For Nate Beaver, an attorney with the firm Foley & Lardner who has some large food companies as clients, there isn’t much in the FSVP draft rule that presents a huge red flag.

“For the largest companies, this is something that they are already doing. Most companies, this is something that is not really new to them. We don’t see this as an entirely new paradigm,” he said.

“My questions are from a timing and resource perspective.  That has some of the biggest question marks.  Given sequestration, given the limited budget, is FDA really going to have the resources to do what’s required in these rules?”

A pie-in-the-sky auditor?

England also questioned the idea of whether a viable way can be found to accredit a third party auditor.  In other FDA regulated industries, dietary supplements for example, third party audits can help a company get a grip on regulatory issues such as GMP compliance.  But the findings of such an audit carry zero regulatory weight as far as FDA is concerned. 

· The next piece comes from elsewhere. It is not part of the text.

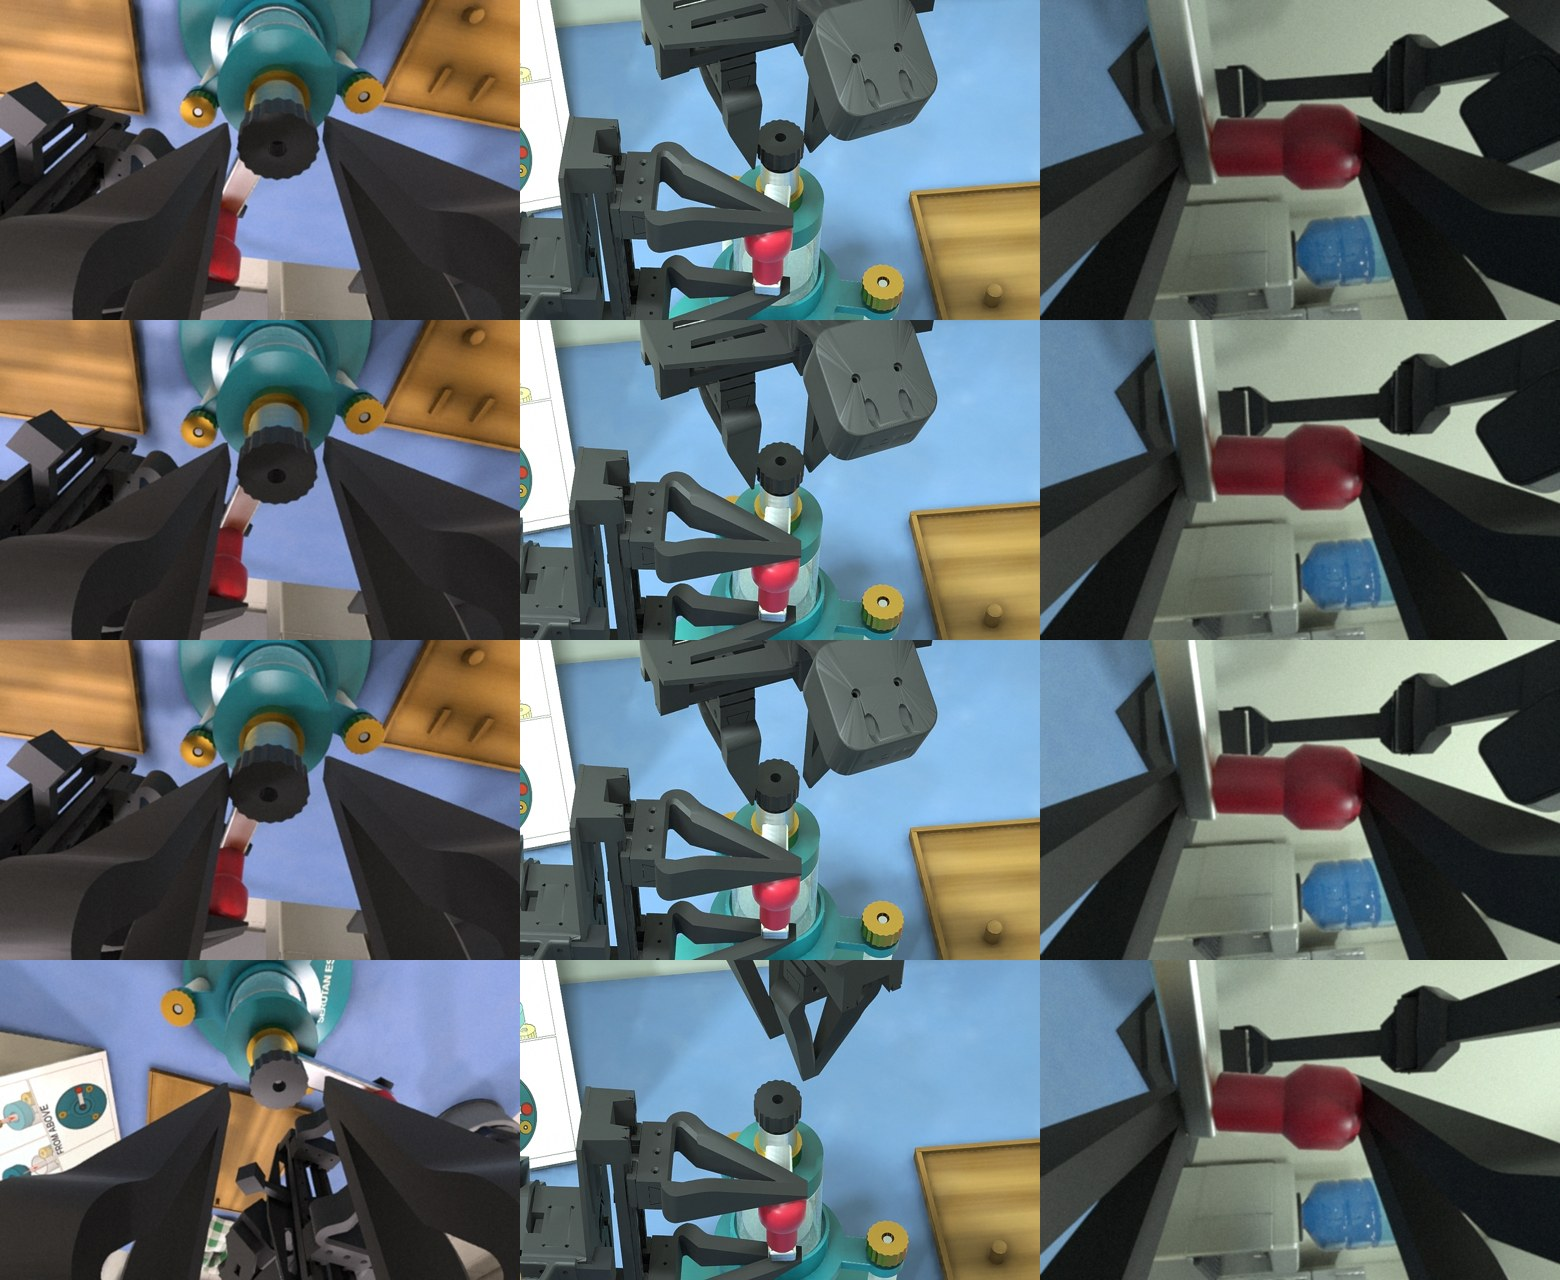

“I think they put that rule out kicking and screaming because Congress told them to,” England said. “I think the idea of having accredited third party auditors is a little bit pie in the sky.  No such person exists, and that includes at the US Department of Commerce. The USDC already conducts foreign inspections of seafood facilities and FDA does not accept their inspections.

“The implementation of this is unlikely to be very impressive,” he said.

Protracted implementation seen

In the conference call, Taylor said that FDA plans to implement the rules over the next few years.  From England’s point of view, it could go on for a lot longer than that.  Whether FDA can pass judgement on a given importer's verification program implies that the agency has a handle on the risks inherent in a given type of food. And England said that is not always going to be the case.

“If you look at the guidance document that FDA has out for seafood HAACP, it’s 480 pages long and that’s just seafood.  And we know something about seafood,” he said.

“We probably know something about bakery and other products. But there are a lot of products coming into this country that FDA does not know much about.  The idea of FDA formulating a risk model for those is a bit of a pipe dream. So in that sense, the regs have to be vague, and it also means that implementation of this is still probably 10 years off,” England said.

“If someone has no plan, if they make no effort, then FDA can enforce that.  But that is probably going to be the limit of the enforcement probably for the first five years or so. If you look at the implementation of seafood HAACP, that started in 1995 or 1996. And in 1998, FDA was still writing warning letters that said, ‘You’ve got to have a HAACP plan,’ ” England said.